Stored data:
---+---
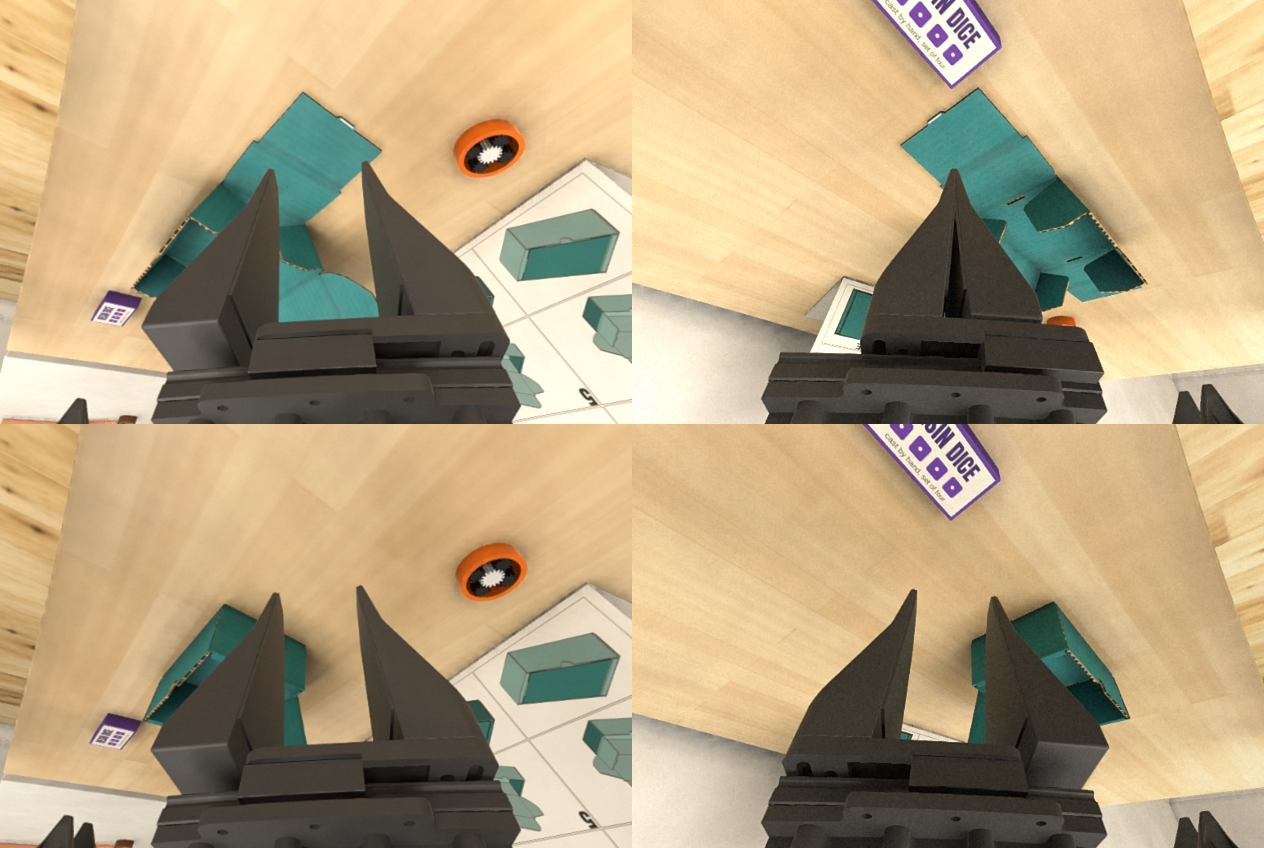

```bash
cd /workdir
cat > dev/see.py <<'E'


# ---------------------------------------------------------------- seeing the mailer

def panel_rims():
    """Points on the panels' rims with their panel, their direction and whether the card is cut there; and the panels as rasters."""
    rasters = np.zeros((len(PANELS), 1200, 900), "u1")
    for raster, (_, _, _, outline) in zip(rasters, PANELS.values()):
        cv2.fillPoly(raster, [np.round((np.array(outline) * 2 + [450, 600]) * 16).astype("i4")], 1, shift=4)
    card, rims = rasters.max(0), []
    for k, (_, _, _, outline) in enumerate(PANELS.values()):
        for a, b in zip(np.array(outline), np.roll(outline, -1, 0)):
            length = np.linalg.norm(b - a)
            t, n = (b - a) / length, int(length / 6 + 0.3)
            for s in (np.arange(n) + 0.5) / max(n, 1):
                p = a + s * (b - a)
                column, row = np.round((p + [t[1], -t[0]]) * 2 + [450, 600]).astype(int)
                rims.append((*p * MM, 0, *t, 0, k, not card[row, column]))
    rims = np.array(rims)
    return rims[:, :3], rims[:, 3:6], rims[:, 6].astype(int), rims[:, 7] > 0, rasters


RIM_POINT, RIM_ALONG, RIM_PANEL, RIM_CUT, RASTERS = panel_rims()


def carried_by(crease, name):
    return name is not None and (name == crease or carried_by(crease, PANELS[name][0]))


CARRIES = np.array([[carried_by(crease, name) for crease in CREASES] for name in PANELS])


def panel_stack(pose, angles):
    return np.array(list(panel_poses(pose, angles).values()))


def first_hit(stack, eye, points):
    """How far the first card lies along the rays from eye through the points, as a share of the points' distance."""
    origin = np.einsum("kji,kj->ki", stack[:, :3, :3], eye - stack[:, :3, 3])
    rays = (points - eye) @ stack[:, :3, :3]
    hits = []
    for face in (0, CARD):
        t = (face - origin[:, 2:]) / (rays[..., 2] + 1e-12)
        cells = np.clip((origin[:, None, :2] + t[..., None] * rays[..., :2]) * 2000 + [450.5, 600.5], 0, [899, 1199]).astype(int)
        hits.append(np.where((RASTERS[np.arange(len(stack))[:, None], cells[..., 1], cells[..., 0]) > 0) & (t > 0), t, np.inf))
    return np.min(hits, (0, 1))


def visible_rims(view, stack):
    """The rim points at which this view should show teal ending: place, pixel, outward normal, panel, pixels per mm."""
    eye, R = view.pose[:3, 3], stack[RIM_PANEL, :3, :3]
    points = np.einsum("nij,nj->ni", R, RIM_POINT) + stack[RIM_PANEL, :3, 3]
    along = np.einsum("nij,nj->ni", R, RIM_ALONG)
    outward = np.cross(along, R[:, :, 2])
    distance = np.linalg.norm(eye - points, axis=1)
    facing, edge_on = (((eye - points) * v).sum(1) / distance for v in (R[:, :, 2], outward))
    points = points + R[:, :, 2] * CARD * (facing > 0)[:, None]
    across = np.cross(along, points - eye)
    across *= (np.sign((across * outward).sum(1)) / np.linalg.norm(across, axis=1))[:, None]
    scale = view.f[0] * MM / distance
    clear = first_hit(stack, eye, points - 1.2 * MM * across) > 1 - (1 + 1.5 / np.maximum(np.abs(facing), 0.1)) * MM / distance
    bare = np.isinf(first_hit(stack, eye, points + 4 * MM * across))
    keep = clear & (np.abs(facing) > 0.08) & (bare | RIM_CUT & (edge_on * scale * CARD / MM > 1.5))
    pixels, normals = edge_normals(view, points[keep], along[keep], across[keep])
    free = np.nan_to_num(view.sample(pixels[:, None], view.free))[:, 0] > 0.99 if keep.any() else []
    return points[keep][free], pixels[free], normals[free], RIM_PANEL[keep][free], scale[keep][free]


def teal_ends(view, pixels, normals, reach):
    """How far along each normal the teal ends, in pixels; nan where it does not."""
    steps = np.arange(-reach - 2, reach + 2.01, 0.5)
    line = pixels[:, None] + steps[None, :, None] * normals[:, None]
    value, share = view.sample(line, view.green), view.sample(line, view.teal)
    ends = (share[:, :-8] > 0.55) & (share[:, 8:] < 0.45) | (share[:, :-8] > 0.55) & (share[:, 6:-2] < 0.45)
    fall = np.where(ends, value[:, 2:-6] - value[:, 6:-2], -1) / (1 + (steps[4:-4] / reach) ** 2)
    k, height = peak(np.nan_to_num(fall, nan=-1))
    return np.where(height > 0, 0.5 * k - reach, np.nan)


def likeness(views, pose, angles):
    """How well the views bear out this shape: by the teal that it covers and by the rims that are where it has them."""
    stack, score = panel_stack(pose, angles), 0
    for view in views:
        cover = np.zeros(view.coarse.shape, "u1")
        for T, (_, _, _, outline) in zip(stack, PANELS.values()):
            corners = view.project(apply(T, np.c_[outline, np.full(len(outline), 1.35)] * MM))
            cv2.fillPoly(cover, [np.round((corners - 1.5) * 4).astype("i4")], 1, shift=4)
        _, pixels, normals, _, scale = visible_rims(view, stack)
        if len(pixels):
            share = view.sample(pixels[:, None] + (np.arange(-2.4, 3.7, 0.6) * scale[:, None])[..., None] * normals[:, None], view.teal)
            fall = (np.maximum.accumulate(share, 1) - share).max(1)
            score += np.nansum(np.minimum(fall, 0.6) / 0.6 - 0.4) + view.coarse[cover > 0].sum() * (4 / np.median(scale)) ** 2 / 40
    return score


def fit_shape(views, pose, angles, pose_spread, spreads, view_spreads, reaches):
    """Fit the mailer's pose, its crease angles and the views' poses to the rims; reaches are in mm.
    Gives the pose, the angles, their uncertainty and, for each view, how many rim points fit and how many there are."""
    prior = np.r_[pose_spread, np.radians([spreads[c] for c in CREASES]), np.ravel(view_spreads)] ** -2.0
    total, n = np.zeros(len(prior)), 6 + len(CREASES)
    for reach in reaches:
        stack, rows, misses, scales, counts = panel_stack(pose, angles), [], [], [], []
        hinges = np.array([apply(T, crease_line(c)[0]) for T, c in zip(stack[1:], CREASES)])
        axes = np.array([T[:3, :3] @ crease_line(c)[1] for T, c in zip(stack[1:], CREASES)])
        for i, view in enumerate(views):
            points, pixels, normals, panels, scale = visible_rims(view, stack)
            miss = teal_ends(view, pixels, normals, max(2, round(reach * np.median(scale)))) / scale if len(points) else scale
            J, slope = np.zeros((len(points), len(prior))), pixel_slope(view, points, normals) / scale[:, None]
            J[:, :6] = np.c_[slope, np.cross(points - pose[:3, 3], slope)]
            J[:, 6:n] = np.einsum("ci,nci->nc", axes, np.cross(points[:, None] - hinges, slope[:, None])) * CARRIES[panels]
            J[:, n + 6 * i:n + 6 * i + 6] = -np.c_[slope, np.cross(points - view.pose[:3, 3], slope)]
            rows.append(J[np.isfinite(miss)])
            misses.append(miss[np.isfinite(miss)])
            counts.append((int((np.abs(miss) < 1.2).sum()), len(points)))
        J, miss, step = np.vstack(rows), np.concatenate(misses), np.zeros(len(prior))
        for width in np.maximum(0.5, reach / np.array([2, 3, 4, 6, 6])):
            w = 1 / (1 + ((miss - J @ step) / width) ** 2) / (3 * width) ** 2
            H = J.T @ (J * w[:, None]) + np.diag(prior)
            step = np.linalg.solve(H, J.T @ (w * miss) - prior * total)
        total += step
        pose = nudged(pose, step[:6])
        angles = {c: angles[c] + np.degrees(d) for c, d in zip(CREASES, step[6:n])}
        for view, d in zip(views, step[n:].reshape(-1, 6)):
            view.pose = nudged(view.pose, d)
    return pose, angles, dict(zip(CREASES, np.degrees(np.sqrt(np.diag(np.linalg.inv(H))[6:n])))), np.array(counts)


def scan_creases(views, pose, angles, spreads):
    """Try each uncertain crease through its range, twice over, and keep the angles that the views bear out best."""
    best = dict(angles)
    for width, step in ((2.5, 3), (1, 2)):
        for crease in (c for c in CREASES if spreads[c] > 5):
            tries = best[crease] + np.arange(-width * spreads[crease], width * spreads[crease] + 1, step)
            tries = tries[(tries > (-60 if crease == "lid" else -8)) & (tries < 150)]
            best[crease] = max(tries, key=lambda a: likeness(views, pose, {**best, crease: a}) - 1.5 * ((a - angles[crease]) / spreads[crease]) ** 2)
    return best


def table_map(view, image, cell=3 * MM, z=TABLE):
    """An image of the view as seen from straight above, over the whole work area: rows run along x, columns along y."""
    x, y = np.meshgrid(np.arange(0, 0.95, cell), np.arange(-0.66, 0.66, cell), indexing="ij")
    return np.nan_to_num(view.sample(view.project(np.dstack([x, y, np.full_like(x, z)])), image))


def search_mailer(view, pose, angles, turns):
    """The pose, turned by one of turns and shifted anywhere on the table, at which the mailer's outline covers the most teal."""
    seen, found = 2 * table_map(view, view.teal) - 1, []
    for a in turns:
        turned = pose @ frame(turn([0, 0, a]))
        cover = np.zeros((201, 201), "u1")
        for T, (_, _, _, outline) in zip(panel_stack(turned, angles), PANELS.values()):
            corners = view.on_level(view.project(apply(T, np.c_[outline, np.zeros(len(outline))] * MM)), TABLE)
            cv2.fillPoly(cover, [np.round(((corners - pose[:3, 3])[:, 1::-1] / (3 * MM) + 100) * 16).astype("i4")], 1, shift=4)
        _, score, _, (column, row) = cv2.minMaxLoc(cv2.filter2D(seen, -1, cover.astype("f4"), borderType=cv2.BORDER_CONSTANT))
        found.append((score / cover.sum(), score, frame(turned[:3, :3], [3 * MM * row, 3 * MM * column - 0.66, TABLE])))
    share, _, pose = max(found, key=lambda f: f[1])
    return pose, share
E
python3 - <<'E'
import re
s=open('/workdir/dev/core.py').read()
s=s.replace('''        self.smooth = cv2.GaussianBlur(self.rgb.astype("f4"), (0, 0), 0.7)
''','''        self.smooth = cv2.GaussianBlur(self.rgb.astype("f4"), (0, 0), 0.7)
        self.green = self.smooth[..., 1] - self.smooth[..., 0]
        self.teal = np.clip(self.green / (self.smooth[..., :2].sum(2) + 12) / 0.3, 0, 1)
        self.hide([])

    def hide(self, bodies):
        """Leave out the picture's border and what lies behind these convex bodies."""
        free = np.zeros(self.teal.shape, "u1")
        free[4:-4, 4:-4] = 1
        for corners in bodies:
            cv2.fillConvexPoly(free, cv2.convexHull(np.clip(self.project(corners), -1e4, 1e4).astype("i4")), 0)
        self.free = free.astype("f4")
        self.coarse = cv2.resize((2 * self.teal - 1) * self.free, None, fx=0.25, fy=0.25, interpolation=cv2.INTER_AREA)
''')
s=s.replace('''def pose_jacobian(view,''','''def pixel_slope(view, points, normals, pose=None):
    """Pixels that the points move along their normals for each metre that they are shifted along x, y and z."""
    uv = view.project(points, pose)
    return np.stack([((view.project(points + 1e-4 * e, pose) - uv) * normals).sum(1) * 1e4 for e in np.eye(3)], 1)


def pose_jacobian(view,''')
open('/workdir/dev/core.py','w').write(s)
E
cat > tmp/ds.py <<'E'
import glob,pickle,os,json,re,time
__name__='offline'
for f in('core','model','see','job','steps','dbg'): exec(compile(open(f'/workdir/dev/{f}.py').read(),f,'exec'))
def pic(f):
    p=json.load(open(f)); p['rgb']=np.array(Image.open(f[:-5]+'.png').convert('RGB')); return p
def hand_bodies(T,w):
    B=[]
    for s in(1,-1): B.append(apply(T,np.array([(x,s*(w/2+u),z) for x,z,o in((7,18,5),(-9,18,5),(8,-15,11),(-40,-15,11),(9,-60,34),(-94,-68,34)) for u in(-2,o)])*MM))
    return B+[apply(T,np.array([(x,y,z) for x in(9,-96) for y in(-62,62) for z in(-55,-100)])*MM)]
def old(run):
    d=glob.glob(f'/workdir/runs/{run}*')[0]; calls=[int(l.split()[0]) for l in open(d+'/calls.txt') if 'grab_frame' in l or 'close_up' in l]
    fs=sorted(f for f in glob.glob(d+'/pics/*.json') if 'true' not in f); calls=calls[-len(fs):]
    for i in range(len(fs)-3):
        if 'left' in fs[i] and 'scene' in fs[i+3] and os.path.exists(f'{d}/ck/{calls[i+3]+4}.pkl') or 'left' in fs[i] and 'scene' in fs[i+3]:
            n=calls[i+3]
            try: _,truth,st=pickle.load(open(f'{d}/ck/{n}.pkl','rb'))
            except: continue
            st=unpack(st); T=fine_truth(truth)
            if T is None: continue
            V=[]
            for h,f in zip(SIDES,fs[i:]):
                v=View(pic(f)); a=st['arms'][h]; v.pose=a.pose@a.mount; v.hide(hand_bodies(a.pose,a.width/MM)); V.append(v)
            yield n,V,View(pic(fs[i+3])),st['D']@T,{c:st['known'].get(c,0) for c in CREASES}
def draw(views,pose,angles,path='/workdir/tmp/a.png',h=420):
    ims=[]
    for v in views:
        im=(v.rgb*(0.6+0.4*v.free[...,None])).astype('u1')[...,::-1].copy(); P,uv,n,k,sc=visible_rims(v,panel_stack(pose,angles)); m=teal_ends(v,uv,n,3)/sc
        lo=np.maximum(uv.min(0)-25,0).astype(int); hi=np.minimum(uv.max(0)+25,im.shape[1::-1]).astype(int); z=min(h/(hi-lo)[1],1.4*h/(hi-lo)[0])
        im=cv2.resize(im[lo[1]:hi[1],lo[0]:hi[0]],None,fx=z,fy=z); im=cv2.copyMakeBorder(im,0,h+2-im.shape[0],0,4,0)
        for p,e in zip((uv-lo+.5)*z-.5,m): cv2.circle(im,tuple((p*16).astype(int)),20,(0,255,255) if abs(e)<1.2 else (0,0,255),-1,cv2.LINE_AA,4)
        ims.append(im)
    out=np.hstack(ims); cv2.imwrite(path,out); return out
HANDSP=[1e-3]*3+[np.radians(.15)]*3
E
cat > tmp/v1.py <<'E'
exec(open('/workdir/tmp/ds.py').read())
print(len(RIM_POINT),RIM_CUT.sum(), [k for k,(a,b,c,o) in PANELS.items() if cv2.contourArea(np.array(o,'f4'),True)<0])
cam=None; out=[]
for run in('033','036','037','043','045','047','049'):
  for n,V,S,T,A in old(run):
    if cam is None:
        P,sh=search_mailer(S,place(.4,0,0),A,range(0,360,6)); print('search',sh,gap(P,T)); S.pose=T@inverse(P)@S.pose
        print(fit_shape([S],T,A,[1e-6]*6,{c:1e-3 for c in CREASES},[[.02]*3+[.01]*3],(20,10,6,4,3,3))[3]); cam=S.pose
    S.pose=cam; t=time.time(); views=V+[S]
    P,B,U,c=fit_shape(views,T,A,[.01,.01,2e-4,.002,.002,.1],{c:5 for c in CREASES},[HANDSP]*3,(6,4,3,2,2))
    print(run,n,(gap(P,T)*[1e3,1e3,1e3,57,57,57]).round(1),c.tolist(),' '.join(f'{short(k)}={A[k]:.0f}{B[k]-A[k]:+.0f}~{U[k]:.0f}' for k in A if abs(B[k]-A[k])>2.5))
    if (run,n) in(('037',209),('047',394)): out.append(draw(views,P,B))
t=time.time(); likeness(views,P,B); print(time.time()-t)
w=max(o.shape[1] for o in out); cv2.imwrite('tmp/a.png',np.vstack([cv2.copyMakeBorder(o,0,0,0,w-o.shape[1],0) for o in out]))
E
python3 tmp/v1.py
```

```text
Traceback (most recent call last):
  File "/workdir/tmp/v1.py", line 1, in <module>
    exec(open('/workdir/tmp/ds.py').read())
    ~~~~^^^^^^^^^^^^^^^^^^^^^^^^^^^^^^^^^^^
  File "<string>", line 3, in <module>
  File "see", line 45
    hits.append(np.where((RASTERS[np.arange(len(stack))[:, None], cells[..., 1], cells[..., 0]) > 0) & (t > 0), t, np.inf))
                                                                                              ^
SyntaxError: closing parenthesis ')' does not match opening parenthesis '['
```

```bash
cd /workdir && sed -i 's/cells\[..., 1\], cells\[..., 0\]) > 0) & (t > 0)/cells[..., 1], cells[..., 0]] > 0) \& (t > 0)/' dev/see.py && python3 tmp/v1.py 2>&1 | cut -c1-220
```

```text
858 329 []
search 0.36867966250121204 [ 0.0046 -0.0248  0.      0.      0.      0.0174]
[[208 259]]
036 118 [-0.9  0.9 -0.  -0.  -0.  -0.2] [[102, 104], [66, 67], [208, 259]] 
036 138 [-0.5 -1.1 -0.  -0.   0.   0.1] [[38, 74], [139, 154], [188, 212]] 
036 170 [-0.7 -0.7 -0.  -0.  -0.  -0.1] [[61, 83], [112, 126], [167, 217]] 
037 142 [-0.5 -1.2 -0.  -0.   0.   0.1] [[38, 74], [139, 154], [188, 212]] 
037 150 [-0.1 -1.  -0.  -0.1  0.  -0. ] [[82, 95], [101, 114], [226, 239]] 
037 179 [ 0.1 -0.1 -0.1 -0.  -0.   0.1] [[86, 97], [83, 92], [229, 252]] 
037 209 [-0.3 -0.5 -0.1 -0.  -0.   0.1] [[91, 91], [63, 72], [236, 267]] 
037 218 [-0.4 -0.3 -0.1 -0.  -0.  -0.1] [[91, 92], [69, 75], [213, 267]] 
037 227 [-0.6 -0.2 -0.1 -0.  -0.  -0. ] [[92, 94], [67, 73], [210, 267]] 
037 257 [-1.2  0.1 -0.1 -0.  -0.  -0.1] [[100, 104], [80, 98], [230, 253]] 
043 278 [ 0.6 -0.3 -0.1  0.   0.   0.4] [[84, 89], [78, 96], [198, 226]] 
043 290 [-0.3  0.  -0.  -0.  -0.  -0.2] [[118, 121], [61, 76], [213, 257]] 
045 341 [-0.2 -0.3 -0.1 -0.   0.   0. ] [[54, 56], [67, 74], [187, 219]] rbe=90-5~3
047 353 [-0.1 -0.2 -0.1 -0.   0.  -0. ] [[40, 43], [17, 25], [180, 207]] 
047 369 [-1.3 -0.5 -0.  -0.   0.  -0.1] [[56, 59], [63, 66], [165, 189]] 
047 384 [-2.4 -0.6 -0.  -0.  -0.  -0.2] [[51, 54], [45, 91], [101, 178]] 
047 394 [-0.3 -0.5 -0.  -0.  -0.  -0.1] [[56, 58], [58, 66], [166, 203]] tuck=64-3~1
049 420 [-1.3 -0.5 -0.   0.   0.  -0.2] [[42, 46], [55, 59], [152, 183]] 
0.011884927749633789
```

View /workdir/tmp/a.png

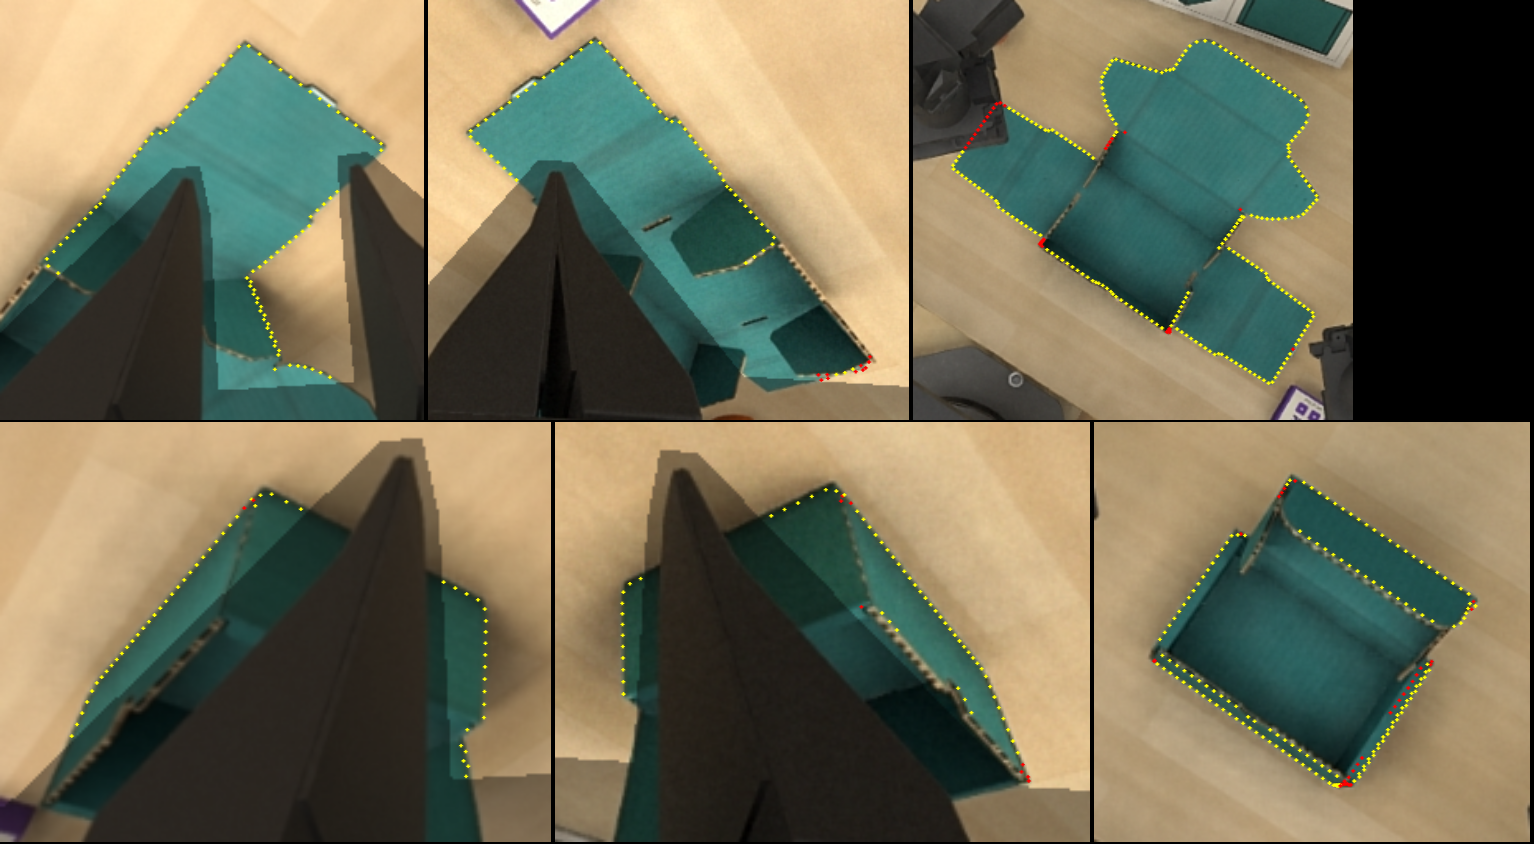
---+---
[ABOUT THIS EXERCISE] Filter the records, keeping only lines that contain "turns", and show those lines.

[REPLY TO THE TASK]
def search_mailer(view, pose, angles, turns):
    """The pose, turned by one of turns and shifted anywhere on the table, at which the mailer's outline covers the most teal."""
    for a in turns:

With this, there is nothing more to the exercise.